A reportagem do The Washington Post revela um episódio diplomático delicado e sem precedentes: o governo dos Estados Unidos, sob liderança de Donald Trump, estaria avaliando impor sanções contra o ministro Alexandre de Moraes, do Supremo Tribunal Federal (STF), por sua atuação nos processos contra o ex-presidente Jair Bolsonaro.
O que está em jogo
- As sanções seriam baseadas na Lei Magnitsky, que permite punir estrangeiros acusados de corrupção ou violação de direitos humanos.
- O plano é impulsionado por Eduardo Bolsonaro, que tem atuado como interlocutor direto da Casa Branca, participando de reuniões e entregando relatórios a autoridades americanas.
Escalada diplomática
- A tensão entre os países já havia aumentado com o anúncio de uma tarifa de 50% sobre produtos brasileiros, justificada por Trump como resposta à “caça às bruxas” contra Bolsonaro.
Reações e consequências
- A proposta enfrenta divisões internas no governo americano, com parte da administração preocupada com os efeitos políticos no Brasil e no cenário internacional.

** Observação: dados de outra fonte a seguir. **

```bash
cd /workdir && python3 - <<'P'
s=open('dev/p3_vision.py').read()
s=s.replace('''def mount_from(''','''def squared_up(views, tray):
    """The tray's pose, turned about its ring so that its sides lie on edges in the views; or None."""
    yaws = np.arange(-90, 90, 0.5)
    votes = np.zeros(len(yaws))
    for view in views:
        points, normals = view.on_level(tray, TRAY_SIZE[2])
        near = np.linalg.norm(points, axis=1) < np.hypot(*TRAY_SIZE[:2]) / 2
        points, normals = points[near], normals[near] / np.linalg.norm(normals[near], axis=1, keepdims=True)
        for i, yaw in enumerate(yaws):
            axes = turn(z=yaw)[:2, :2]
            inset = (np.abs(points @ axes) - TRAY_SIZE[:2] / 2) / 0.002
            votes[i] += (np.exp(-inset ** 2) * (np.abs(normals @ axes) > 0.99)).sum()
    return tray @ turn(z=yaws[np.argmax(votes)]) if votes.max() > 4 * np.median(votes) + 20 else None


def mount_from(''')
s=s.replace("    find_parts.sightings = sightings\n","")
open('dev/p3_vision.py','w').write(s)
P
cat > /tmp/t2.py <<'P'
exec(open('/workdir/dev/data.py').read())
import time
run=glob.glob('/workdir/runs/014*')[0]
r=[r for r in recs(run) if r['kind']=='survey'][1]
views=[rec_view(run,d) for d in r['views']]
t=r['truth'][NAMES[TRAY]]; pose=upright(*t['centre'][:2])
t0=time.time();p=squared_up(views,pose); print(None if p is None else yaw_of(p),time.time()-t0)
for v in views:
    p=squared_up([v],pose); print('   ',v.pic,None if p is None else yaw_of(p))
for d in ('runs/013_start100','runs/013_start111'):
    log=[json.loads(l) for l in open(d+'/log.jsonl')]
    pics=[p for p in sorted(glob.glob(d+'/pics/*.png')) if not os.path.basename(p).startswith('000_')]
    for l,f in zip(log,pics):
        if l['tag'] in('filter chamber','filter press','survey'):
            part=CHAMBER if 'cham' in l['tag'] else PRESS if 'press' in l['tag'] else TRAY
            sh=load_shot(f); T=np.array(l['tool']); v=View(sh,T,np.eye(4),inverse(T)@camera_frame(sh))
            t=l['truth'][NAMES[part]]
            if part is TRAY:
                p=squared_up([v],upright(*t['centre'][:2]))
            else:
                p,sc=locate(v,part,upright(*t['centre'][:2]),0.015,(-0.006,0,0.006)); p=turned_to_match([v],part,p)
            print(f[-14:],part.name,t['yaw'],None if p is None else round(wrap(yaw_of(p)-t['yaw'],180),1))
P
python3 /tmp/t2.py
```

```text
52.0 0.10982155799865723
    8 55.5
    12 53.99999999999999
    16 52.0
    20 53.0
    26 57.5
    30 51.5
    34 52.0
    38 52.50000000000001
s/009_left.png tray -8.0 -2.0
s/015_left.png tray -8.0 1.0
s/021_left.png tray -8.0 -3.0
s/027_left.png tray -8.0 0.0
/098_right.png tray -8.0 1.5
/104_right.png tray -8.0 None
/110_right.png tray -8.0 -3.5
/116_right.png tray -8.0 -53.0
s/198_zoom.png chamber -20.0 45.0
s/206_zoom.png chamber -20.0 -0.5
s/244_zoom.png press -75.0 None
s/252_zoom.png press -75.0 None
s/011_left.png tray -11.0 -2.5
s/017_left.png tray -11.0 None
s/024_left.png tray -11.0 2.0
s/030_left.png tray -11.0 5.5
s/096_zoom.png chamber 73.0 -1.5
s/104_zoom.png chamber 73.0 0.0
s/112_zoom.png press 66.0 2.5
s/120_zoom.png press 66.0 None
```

- Sanções contra “aliados e apoiadores” de Moraes também foram discutidas, sugerindo um ciclo mais amplo de retaliações.
Esse episódio revela como disputas internas brasileiras estão sendo exportadas para o cenário internacional, com potencial de reverberar em acordos comerciais, cooperação jurídica e estabilidade regional.
A Lei Magnitsky é uma legislação internacional criada inicialmente pelos Estados Unidos em 2012, com o objetivo de punir indivíduos estrangeiros envolvidos em corrupção significativa ou graves violações de direitos humanos, mesmo que esses atos tenham ocorrido fora do território americano.
Como funciona a aplicação das sanções
- Recebimento de denúncias
- Organizações de direitos humanos, parlamentares, jornalistas ou vítimas podem apresentar denúncias documentadas.
- Não é necessário processo judicial formal — as sanções podem ser aplicadas por ato administrativo.
- Análise governamental
- Nos EUA, o Departamento de Estado e o Departamento do Tesouro (via OFAC – Office of Foreign Assets Control) avaliam as denúncias e decidem se o alvo será incluído na lista de sanções.
- Sanções aplicáveis
- Congelamento de bens e contas bancárias nos EUA.
- Proibição de entrada no território americano (cancelamento de vistos).
- Bloqueio de transações comerciais e financeiras com instituições americanas.
- Inclusão na lista SDN (Specially Designated Nationals), que impede qualquer relação econômica com o país.
- Alcance global
- A versão ampliada da lei, chamada Global Magnitsky Act, permite sanções contra qualquer pessoa ou entidade estrangeira, sem restrição geográfica.
- Países como Canadá, Reino Unido, Austrália e membros da União Europeia adotaram legislações semelhantes, criando uma rede internacional de responsabilização.
Quem pode ser alvo
- Funcionários públicos, militares, juízes, empresários e até familiares ou empresas associadas.
- Pessoas envolvidas em:
- Tortura, execuções extrajudiciais, desaparecimentos forçados.
- Censura sistemática, repressão política ou perseguição a jornalistas.
- Corrupção significativa, como desvio de recursos públicos ou lavagem de dinheiro.